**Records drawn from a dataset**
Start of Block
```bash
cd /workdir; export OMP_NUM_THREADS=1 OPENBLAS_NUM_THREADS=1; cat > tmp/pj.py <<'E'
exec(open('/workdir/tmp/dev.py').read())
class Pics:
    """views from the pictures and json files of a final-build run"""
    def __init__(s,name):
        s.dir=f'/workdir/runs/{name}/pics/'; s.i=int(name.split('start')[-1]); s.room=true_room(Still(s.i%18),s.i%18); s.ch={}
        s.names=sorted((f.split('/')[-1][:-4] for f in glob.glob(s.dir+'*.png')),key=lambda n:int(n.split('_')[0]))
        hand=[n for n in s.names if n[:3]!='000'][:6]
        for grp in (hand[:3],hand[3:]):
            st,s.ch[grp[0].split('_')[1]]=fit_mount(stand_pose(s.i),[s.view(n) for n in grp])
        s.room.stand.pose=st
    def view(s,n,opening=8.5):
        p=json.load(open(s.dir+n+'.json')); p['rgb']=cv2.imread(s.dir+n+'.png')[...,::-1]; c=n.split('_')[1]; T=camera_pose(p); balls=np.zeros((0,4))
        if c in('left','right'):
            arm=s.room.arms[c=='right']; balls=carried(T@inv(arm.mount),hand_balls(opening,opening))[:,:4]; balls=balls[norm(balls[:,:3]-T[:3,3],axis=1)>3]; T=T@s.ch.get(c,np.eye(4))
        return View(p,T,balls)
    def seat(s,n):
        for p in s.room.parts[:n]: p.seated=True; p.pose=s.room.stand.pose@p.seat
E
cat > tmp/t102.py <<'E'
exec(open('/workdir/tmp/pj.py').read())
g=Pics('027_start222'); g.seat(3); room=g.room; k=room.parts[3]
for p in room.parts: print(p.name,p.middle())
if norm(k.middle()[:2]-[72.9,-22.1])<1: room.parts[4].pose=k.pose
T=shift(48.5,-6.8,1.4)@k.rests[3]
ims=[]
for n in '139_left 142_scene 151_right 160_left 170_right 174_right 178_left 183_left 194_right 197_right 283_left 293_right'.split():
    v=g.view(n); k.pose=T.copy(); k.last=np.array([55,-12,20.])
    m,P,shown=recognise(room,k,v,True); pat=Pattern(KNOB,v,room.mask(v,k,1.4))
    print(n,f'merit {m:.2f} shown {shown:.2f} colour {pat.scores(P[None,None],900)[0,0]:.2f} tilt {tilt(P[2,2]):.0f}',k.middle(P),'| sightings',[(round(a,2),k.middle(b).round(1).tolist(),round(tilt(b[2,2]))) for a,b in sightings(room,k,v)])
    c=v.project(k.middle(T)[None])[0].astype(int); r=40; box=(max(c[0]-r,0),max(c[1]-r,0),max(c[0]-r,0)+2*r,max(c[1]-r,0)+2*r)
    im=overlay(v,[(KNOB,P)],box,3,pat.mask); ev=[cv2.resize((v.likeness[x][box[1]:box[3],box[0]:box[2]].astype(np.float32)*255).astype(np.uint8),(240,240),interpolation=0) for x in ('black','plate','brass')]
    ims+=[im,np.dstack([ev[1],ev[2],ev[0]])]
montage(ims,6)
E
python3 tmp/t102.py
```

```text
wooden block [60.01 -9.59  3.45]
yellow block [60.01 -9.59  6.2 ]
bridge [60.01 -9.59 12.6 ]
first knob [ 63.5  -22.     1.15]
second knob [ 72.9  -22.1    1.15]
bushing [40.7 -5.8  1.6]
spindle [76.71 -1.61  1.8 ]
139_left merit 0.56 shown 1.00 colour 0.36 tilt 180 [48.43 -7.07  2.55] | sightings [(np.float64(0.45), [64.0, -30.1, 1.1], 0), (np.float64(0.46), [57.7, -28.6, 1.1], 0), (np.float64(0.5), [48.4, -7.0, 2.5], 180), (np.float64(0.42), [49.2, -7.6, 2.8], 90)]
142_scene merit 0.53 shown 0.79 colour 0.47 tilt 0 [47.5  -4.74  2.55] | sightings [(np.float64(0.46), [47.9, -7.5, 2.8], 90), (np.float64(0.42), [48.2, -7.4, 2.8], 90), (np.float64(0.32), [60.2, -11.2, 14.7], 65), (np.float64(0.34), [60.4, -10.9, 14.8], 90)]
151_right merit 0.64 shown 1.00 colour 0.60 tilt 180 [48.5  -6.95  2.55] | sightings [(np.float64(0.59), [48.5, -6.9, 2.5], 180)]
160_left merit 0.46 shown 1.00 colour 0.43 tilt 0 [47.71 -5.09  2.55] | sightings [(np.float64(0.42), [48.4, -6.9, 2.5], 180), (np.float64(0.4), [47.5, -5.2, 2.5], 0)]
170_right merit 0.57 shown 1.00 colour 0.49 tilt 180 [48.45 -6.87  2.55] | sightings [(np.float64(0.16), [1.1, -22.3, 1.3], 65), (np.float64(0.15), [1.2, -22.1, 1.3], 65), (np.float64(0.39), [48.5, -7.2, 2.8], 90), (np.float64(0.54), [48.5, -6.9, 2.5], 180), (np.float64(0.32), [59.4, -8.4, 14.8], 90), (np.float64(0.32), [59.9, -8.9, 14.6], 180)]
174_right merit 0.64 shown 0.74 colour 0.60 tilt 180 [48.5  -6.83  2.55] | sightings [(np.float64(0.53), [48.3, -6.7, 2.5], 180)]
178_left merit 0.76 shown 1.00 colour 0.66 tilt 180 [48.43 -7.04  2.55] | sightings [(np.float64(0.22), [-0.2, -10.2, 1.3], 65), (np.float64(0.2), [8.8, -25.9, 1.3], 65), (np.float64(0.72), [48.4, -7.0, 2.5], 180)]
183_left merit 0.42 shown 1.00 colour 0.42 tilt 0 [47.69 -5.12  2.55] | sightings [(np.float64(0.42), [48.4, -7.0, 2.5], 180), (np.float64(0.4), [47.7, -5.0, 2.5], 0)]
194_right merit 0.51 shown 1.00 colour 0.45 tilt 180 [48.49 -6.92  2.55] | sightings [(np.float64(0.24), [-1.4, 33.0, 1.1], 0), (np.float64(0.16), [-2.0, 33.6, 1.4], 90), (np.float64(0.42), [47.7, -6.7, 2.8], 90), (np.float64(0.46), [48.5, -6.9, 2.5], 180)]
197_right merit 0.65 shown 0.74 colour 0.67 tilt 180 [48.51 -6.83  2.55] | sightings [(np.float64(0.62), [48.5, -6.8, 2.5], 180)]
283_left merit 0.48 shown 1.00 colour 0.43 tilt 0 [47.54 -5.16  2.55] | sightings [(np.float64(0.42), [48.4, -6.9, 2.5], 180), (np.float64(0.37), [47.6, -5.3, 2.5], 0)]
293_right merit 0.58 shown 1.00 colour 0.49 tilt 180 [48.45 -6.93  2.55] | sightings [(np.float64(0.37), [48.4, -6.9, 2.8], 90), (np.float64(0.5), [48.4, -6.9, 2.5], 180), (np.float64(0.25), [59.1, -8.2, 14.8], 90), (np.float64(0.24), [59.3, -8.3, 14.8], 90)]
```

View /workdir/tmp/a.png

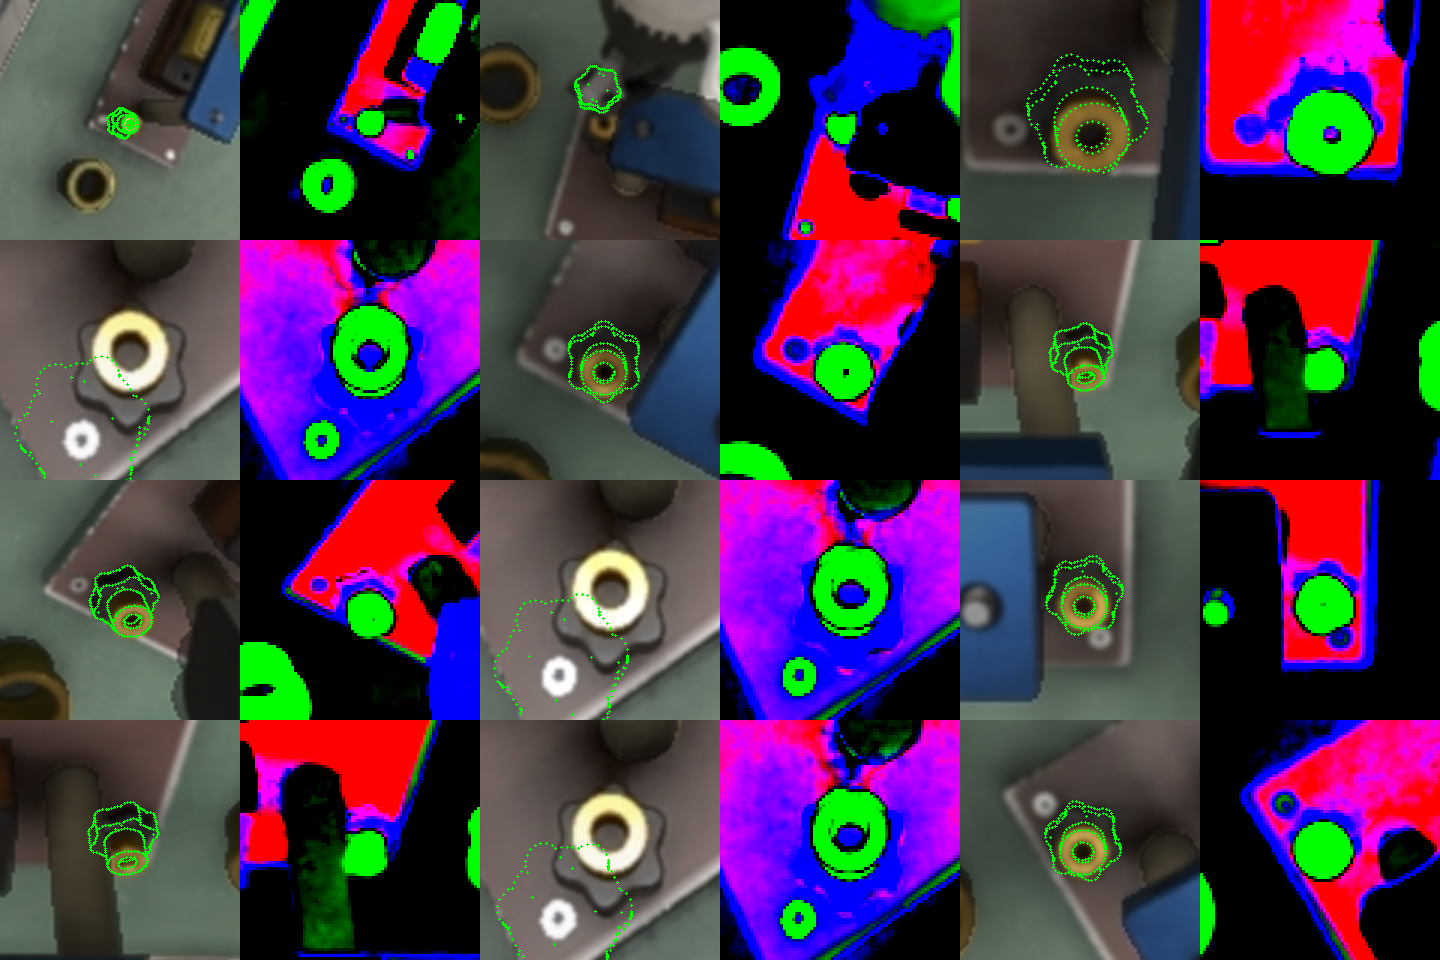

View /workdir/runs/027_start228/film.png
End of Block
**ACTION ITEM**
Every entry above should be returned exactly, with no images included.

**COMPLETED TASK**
```bash
cd /workdir; export OMP_NUM_THREADS=1 OPENBLAS_NUM_THREADS=1; cat > tmp/pj.py <<'E'
exec(open('/workdir/tmp/dev.py').read())
class Pics:
    """views from the pictures and json files of a final-build run"""
    def __init__(s,name):
        s.dir=f'/workdir/runs/{name}/pics/'; s.i=int(name.split('start')[-1]); s.room=true_room(Still(s.i%18),s.i%18); s.ch={}
        s.names=sorted((f.split('/')[-1][:-4] for f in glob.glob(s.dir+'*.png')),key=lambda n:int(n.split('_')[0]))
        hand=[n for n in s.names if n[:3]!='000'][:6]
        for grp in (hand[:3],hand[3:]):
            st,s.ch[grp[0].split('_')[1]]=fit_mount(stand_pose(s.i),[s.view(n) for n in grp])
        s.room.stand.pose=st
    def view(s,n,opening=8.5):
        p=json.load(open(s.dir+n+'.json')); p['rgb']=cv2.imread(s.dir+n+'.png')[...,::-1]; c=n.split('_')[1]; T=camera_pose(p); balls=np.zeros((0,4))
        if c in('left','right'):
            arm=s.room.arms[c=='right']; balls=carried(T@inv(arm.mount),hand_balls(opening,opening))[:,:4]; balls=balls[norm(balls[:,:3]-T[:3,3],axis=1)>3]; T=T@s.ch.get(c,np.eye(4))
        return View(p,T,balls)
    def seat(s,n):
        for p in s.room.parts[:n]: p.seated=True; p.pose=s.room.stand.pose@p.seat
E
cat > tmp/t102.py <<'E'
exec(open('/workdir/tmp/pj.py').read())
g=Pics('027_start222'); g.seat(3); room=g.room; k=room.parts[3]
for p in room.parts: print(p.name,p.middle())
if norm(k.middle()[:2]-[72.9,-22.1])<1: room.parts[4].pose=k.pose
T=shift(48.5,-6.8,1.4)@k.rests[3]
ims=[]
for n in '139_left 142_scene 151_right 160_left 170_right 174_right 178_left 183_left 194_right 197_right 283_left 293_right'.split():
    v=g.view(n); k.pose=T.copy(); k.last=np.array([55,-12,20.])
    m,P,shown=recognise(room,k,v,True); pat=Pattern(KNOB,v,room.mask(v,k,1.4))
    print(n,f'merit {m:.2f} shown {shown:.2f} colour {pat.scores(P[None,None],900)[0,0]:.2f} tilt {tilt(P[2,2]):.0f}',k.middle(P),'| sightings',[(round(a,2),k.middle(b).round(1).tolist(),round(tilt(b[2,2]))) for a,b in sightings(room,k,v)])
    c=v.project(k.middle(T)[None])[0].astype(int); r=40; box=(max(c[0]-r,0),max(c[1]-r,0),max(c[0]-r,0)+2*r,max(c[1]-r,0)+2*r)
    im=overlay(v,[(KNOB,P)],box,3,pat.mask); ev=[cv2.resize((v.likeness[x][box[1]:box[3],box[0]:box[2]].astype(np.float32)*255).astype(np.uint8),(240,240),interpolation=0) for x in ('black','plate','brass')]
    ims+=[im,np.dstack([ev[1],ev[2],ev[0]])]
montage(ims,6)
E
python3 tmp/t102.py
```

```text
wooden block [60.01 -9.59  3.45]
yellow block [60.01 -9.59  6.2 ]
bridge [60.01 -9.59 12.6 ]
first knob [ 63.5  -22.     1.15]
second knob [ 72.9  -22.1    1.15]
bushing [40.7 -5.8  1.6]
spindle [76.71 -1.61  1.8 ]
139_left merit 0.56 shown 1.00 colour 0.36 tilt 180 [48.43 -7.07  2.55] | sightings [(np.float64(0.45), [64.0, -30.1, 1.1], 0), (np.float64(0.46), [57.7, -28.6, 1.1], 0), (np.float64(0.5), [48.4, -7.0, 2.5], 180), (np.float64(0.42), [49.2, -7.6, 2.8], 90)]
142_scene merit 0.53 shown 0.79 colour 0.47 tilt 0 [47.5  -4.74  2.55] | sightings [(np.float64(0.46), [47.9, -7.5, 2.8], 90), (np.float64(0.42), [48.2, -7.4, 2.8], 90), (np.float64(0.32), [60.2, -11.2, 14.7], 65), (np.float64(0.34), [60.4, -10.9, 14.8], 90)]
151_right merit 0.64 shown 1.00 colour 0.60 tilt 180 [48.5  -6.95  2.55] | sightings [(np.float64(0.59), [48.5, -6.9, 2.5], 180)]
160_left merit 0.46 shown 1.00 colour 0.43 tilt 0 [47.71 -5.09  2.55] | sightings [(np.float64(0.42), [48.4, -6.9, 2.5], 180), (np.float64(0.4), [47.5, -5.2, 2.5], 0)]
170_right merit 0.57 shown 1.00 colour 0.49 tilt 180 [48.45 -6.87  2.55] | sightings [(np.float64(0.16), [1.1, -22.3, 1.3], 65), (np.float64(0.15), [1.2, -22.1, 1.3], 65), (np.float64(0.39), [48.5, -7.2, 2.8], 90), (np.float64(0.54), [48.5, -6.9, 2.5], 180), (np.float64(0.32), [59.4, -8.4, 14.8], 90), (np.float64(0.32), [59.9, -8.9, 14.6], 180)]
174_right merit 0.64 shown 0.74 colour 0.60 tilt 180 [48.5  -6.83  2.55] | sightings [(np.float64(0.53), [48.3, -6.7, 2.5], 180)]
178_left merit 0.76 shown 1.00 colour 0.66 tilt 180 [48.43 -7.04  2.55] | sightings [(np.float64(0.22), [-0.2, -10.2, 1.3], 65), (np.float64(0.2), [8.8, -25.9, 1.3], 65), (np.float64(0.72), [48.4, -7.0, 2.5], 180)]
183_left merit 0.42 shown 1.00 colour 0.42 tilt 0 [47.69 -5.12  2.55] | sightings [(np.float64(0.42), [48.4, -7.0, 2.5], 180), (np.float64(0.4), [47.7, -5.0, 2.5], 0)]
194_right merit 0.51 shown 1.00 colour 0.45 tilt 180 [48.49 -6.92  2.55] | sightings [(np.float64(0.24), [-1.4, 33.0, 1.1], 0), (np.float64(0.16), [-2.0, 33.6, 1.4], 90), (np.float64(0.42), [47.7, -6.7, 2.8], 90), (np.float64(0.46), [48.5, -6.9, 2.5], 180)]
197_right merit 0.65 shown 0.74 colour 0.67 tilt 180 [48.51 -6.83  2.55] | sightings [(np.float64(0.62), [48.5, -6.8, 2.5], 180)]
283_left merit 0.48 shown 1.00 colour 0.43 tilt 0 [47.54 -5.16  2.55] | sightings [(np.float64(0.42), [48.4, -6.9, 2.5], 180), (np.float64(0.37), [47.6, -5.3, 2.5], 0)]
293_right merit 0.58 shown 1.00 colour 0.49 tilt 180 [48.45 -6.93  2.55] | sightings [(np.float64(0.37), [48.4, -6.9, 2.8], 90), (np.float64(0.5), [48.4, -6.9, 2.5], 180), (np.float64(0.25), [59.1, -8.2, 14.8], 90), (np.float64(0.24), [59.3, -8.3, 14.8], 90)]
```

View /workdir/tmp/a.png


View /workdir/runs/027_start228/film.png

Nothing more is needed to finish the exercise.